- CNN Films poster
- Directed by: Will Allen
- Produced by: Will Allen; Tracey Harnish; Alexandra Johnes;
- Cinematography: Polly Morgan; Will Allen;
- Edited by: Will Allen; Sean Jarrett;
- Music by: Giles Lamb
- Production companies: WRA Productions CNN Films
- Distributed by: FilmRise
- Release dates: January 25, 2016 (Sundance); May 27, 2016;
- Running time: 103 minutes
- Country: United States

= Holy Hell (film) =

2016 film by Will Allen

Holy Hell is a 2016 American documentary film by Will Allen about his experiences as a member of the Buddhafield cult for 22 years. The cult's leader, who has several names but is typically called Michel, is claimed to have abused his followers. The film uses footage Allen shot during his capacity as the group's videographer and new footage of interviews with former members and of the group in Hawaii.

The film premiered on January 25, 2016 at the 2016 Sundance Film Festival and saw a limited theatrical release in May 2016. It was picked up for broadcast by CNN and aired on September 1, 2016.

It was selected for competition at the Sundance Film Festival.

== Background ==
When Will Allen, then 22, was forced to leave home in 1985 after his mother learned he was gay, his sister invited him to join a local alternative community and meditation group in West Hollywood, California she had been attending for nine months.

The group, led by Michel Rostand, eventually grew to one hundred members and began calling itself Buddhafield. Michel, born Jaime Gomez, was the son of a wealthy Venezuelan rancher; Michel had traveled to Hollywood in search of stardom. Michel landed a nonspeaking role in 1968's Rosemary's Baby, purportedly danced with Oakland Ballet, and apparently participated in adult films.

A film school graduate, Allen became Michel's documentarian and, as it is often described, propaganda minister. The group relocated to Austin, Texas in 1992 and then to Oahu, Hawaii. Allen left the group in 2007, after 22 years. In 2016, 85 or more followers remained with Michel in Hawaii.

== Production ==
After leaving the group in 2007, Allen suffered a crisis and felt directionless. He attended the Sundance Film Festival, where he viewed films including Keep the Lights On. He felt he found a new community, and "thankful to see someone take their own life and put it up on-screen," he sought to do the same with his experiences in Buddhafield. He created Holy Hell over four years.

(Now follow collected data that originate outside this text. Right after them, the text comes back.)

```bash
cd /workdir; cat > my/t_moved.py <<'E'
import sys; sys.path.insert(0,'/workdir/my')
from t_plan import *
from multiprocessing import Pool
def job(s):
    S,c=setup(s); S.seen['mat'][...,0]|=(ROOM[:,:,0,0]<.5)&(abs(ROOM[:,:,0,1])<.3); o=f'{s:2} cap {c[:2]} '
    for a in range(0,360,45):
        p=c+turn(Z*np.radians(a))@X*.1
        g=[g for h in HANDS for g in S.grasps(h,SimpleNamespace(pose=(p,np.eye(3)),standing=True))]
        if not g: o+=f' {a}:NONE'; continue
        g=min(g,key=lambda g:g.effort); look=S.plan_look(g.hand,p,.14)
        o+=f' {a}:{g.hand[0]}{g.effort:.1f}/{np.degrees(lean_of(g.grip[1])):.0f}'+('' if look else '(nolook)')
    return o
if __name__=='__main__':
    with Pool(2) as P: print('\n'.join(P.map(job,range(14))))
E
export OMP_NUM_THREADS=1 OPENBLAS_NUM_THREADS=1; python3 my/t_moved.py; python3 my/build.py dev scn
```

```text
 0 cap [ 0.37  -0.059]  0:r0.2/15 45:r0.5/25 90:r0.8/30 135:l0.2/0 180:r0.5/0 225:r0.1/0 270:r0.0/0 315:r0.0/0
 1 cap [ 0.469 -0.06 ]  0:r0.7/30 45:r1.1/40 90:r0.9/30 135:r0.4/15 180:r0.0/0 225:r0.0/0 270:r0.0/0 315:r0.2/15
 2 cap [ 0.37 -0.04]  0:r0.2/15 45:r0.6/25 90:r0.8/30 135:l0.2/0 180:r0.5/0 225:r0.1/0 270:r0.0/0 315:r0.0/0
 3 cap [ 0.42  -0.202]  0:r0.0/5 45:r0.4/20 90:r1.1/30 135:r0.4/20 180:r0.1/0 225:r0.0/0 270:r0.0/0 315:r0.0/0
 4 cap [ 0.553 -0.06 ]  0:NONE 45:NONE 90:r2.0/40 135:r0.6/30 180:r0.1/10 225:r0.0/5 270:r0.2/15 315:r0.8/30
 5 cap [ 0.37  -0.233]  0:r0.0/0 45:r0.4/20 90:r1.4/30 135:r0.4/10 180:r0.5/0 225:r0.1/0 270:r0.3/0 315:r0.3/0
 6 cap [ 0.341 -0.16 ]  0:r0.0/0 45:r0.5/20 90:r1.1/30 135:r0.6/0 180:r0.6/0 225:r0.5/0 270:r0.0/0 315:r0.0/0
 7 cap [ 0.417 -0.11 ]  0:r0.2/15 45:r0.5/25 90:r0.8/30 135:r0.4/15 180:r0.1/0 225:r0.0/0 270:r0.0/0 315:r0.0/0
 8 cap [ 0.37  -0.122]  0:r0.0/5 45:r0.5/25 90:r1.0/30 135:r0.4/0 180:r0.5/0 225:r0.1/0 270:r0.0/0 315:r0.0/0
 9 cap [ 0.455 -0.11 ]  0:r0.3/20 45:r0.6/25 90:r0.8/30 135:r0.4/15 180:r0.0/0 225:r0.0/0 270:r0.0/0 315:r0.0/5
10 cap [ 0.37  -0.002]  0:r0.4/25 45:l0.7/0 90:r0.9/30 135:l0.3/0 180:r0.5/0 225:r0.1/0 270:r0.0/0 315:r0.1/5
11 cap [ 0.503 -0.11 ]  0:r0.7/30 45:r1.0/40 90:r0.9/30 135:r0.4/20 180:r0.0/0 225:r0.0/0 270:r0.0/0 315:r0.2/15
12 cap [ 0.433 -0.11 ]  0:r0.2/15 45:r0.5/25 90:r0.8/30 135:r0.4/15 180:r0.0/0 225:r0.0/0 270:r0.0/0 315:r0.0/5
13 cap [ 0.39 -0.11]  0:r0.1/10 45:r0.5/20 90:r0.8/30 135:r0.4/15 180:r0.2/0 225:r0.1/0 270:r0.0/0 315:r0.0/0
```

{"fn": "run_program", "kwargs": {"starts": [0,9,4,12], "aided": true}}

Allen left much of his footage with the group and had only 35 hours of edited footage of Buddhafield. He used this footage to create the documentary. Cinematographer Polly Morgan shot new footage of Michel and his followers in Hawaii by hiding in bushes, which she described as the greatest challenge in shooting the documentary. For this, she preferred small, inexpensive, and lightweight cameras that would be non-obstructive during filming, and she noted she used a 70-200mm zoom lens for long lens photography while hiding in the bushes. The production also filmed new interviews with former members of the cult.

== Release ==
Holy Hell premiered at the Temple Theatre on January 25, 2016 during the Sundance Film Festival. The film later saw limited theatrical release on May 27, 2016. It was picked up for broadcast by CNN and aired on September 1, 2016.

== Critical reception ==
The film was selected for competition at the 2016 Sundance Film Festival and 2016 Nashville Film Festival.

==Music used in the documentary==
The documentary features two popular songs: a cover of "Hooked on a Feeling" by Blue Swede and "Chasing Cars" by Snow Patrol.

"Hooked on a Feeling" plays at the beginning as footage is shown of members of the cult outdoors reaching for the sun in a euphoric and trance-like state as the song's refrain "I'm hooked on a feeling, I'm high on believing" plays on. "Chasing Cars" plays on toward the end of the documentary as ex-members of the cult are seen dancing in a field and while crying.